Except, of course, for the fact that "time" is itself a corrupt term,
produced by the "violence of power" and "capital's colonization of
communicative sociality" [404].  The multitude, having realized that seizing
"control over linguistic sense and meaning" is the "first aspect of the
telos of the multitude" [404] now prefers the phrase "biopolitical
production of new temporalities". [cf 401]  Now THERE's a slogan that will
set the masses in motion!

Such considerations lead Negri directly to the second real-world implication
of his revival of primitive word magic:  that the most urgent revolutionary
task is "free access and control over knowledge, information, communication,
and affects."  [407]  Again, the term "intellectual property" simply
wouldn't have done justice to such a totalizing ideal.  Sure, Negri talks
about all of this as a "commons" [300-3,358]  But that recurring word
"control" reveals that he's not against IP rights.  He's simply saying that
We should control information, not They.  And by We, he doesn't mean some
diffuse concept such as humanity or the proletariat.  He's talking about a
"postmodern posse" that results from "the construction, or rather the
insurgence, of a powerful organization" [411].

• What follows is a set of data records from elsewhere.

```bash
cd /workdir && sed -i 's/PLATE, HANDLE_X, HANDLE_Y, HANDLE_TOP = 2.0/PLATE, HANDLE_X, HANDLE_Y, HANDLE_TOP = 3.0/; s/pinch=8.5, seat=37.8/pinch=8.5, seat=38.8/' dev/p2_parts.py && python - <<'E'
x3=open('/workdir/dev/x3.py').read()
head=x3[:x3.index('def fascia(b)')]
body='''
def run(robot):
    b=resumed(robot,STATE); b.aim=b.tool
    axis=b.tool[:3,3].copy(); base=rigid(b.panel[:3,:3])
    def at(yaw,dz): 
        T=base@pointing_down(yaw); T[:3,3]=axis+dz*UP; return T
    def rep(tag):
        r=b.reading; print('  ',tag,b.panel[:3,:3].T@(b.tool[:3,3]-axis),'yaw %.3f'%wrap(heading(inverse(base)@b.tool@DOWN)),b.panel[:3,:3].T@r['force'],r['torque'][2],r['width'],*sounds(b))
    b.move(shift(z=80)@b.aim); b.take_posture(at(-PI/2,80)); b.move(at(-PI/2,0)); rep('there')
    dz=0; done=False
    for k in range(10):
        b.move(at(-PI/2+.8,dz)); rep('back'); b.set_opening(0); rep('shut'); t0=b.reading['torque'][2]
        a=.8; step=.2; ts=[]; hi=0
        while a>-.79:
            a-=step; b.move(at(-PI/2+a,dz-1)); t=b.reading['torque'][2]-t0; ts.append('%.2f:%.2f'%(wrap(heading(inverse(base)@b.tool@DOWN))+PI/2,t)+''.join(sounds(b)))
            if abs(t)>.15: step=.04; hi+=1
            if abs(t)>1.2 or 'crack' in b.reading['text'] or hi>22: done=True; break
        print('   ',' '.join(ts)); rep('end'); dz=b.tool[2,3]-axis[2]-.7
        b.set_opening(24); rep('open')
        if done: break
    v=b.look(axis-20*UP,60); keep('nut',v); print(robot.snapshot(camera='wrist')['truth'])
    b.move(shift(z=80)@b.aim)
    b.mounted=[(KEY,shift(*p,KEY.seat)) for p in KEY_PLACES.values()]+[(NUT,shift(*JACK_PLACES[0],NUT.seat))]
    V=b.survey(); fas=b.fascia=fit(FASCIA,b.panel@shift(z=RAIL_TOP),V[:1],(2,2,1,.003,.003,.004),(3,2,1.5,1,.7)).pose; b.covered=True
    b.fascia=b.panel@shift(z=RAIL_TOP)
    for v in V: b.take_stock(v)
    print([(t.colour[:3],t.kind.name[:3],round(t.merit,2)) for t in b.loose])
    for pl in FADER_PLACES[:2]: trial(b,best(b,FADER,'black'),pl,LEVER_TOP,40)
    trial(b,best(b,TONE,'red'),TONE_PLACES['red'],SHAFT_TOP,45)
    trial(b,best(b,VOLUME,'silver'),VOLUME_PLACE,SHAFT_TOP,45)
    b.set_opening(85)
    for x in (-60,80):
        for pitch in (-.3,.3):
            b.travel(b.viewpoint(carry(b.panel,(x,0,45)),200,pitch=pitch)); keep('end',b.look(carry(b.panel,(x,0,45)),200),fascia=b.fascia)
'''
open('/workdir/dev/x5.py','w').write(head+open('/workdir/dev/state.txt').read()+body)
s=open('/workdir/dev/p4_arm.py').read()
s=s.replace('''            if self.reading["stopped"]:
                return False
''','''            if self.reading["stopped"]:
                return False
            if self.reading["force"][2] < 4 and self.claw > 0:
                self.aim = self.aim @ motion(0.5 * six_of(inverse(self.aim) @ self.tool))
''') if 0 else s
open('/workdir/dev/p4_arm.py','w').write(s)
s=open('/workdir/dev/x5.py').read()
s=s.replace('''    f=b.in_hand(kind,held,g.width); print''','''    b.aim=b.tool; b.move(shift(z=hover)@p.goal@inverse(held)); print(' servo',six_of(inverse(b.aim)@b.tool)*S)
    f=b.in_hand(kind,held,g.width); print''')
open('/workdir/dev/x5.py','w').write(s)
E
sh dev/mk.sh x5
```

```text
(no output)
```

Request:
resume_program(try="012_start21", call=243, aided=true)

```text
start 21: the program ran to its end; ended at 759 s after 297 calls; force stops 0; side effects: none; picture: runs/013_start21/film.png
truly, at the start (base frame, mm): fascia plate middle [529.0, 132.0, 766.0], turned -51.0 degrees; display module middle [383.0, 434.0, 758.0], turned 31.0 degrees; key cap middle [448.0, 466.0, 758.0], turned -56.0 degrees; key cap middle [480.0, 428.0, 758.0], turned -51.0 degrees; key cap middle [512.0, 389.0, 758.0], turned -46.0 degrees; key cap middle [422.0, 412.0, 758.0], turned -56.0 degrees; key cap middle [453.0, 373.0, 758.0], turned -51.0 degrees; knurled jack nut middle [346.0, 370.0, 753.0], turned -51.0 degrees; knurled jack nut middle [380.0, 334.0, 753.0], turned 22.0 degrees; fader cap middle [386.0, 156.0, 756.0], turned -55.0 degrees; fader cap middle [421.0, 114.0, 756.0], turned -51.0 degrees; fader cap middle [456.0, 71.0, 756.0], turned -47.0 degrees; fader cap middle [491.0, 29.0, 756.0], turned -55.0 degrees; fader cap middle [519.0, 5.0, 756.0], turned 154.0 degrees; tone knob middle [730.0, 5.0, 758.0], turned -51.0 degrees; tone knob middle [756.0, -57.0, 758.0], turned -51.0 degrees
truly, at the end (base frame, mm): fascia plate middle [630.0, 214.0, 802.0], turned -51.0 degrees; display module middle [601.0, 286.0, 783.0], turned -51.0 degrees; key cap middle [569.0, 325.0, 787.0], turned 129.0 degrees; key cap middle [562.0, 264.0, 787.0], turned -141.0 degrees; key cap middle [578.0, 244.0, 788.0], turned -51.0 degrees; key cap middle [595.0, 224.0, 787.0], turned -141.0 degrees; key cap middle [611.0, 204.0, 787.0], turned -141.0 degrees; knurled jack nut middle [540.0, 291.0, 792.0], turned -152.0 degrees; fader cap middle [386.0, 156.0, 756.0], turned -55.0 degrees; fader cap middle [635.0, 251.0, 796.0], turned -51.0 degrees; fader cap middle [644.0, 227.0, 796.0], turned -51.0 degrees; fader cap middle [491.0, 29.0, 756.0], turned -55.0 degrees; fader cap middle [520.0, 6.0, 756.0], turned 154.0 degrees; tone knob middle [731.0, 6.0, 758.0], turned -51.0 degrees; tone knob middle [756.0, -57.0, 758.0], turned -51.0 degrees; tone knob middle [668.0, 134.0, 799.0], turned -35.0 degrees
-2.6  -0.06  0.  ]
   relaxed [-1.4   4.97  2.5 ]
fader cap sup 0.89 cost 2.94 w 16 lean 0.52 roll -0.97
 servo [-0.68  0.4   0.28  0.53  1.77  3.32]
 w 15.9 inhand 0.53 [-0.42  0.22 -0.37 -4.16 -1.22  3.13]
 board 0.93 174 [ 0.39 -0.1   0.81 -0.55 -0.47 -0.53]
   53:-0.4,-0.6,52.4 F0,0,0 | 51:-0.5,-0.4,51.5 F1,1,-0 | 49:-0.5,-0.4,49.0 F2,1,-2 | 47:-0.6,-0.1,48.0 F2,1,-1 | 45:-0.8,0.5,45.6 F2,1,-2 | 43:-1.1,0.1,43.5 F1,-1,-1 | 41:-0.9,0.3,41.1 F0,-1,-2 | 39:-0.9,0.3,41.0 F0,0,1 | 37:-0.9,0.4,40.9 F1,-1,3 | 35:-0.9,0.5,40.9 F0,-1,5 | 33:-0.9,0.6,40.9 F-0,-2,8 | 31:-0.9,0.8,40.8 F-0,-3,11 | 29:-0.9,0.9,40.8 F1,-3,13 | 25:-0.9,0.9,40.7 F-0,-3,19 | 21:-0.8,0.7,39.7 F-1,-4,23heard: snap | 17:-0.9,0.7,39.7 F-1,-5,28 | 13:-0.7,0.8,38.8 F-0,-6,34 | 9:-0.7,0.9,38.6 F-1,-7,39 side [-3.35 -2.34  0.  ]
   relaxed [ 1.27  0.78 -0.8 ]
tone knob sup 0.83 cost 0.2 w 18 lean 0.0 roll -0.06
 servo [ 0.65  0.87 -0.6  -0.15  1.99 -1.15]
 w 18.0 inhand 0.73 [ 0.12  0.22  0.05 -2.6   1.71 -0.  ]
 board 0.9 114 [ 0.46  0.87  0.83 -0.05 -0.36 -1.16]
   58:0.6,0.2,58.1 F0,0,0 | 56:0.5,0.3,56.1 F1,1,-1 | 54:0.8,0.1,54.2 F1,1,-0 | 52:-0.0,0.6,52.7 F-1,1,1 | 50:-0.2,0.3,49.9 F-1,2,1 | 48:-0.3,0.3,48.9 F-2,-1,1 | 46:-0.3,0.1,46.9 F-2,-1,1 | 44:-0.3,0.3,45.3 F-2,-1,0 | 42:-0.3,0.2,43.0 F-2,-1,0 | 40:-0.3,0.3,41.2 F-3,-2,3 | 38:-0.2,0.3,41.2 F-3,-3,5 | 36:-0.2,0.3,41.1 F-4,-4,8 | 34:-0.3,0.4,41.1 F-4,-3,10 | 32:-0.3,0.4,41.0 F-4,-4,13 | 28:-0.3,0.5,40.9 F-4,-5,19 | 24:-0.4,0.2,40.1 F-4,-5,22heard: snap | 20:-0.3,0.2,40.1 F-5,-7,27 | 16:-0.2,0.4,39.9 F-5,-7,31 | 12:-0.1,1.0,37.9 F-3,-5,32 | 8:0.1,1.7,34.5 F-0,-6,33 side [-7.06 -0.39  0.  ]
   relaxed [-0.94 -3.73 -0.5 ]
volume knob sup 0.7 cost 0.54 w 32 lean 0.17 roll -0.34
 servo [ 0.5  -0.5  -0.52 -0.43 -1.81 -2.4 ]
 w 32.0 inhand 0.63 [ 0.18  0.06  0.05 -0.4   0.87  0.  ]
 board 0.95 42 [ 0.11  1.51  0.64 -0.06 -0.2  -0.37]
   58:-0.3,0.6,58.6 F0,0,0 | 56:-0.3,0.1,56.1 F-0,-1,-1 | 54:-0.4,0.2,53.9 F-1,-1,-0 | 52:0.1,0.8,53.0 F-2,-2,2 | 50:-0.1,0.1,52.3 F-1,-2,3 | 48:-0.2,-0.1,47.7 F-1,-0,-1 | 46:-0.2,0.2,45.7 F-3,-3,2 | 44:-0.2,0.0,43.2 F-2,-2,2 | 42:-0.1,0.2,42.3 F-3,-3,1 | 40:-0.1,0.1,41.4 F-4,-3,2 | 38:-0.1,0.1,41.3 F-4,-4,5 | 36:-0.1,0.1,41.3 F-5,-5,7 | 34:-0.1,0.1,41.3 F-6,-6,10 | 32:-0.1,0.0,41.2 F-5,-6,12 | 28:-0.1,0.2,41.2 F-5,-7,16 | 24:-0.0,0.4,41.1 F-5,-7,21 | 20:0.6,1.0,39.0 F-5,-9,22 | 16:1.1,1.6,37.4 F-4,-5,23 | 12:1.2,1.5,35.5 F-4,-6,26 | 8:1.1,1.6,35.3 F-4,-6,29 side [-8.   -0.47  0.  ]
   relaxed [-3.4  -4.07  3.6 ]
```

After all, Negri's no anarchist.  In his own words, "we are not anarchists
but communists who have seen how much repression and destruction of humanity
have been wrought by liberal and socialist big governments" [350].  It would
be understandable to conclude from this that "communists" are people who
talk like Ronald Reagan and Margaret Thatcher.  But that would be incorrect.
To understand what Negri's really saying, read Sorel's 1908 "Reflections on
Violence".  Negri has done nothing except to recast that book into today's
inelegant academic idiom.  And then read up a little on what Sorel's
disciples went on to do.  A few recent comments on nettime have delicately
pointed out that Negri's concept of "multitude" may need a little more work
if it is to shed the whiff of fascism.  I respectfully disagree.  Negri's
work is as worked out as it's ever going to get, and that whiff of fascism
about it is actually an unbearably noxious reek.

But the most effective and appropriate response to Negri's nonsense is
simply to laugh at it.  Reading Empire is a lot like reading Aristotle.  It
is almost as if, paraphrasing Marx, all great ideas happen twice:  the first
time as genius, the second time as stupidity.  You find yourself immersed in
page after page of almost unparseable sentences about time and motion and
material teleology, of generation and corruption, of actuality and
potentiality and virtuality.  And on the next page, you're solemnly informed
that goats breathe through their ears.  Caveat lector.  Or, as they say in
today's university vernacular, don't believe the hype.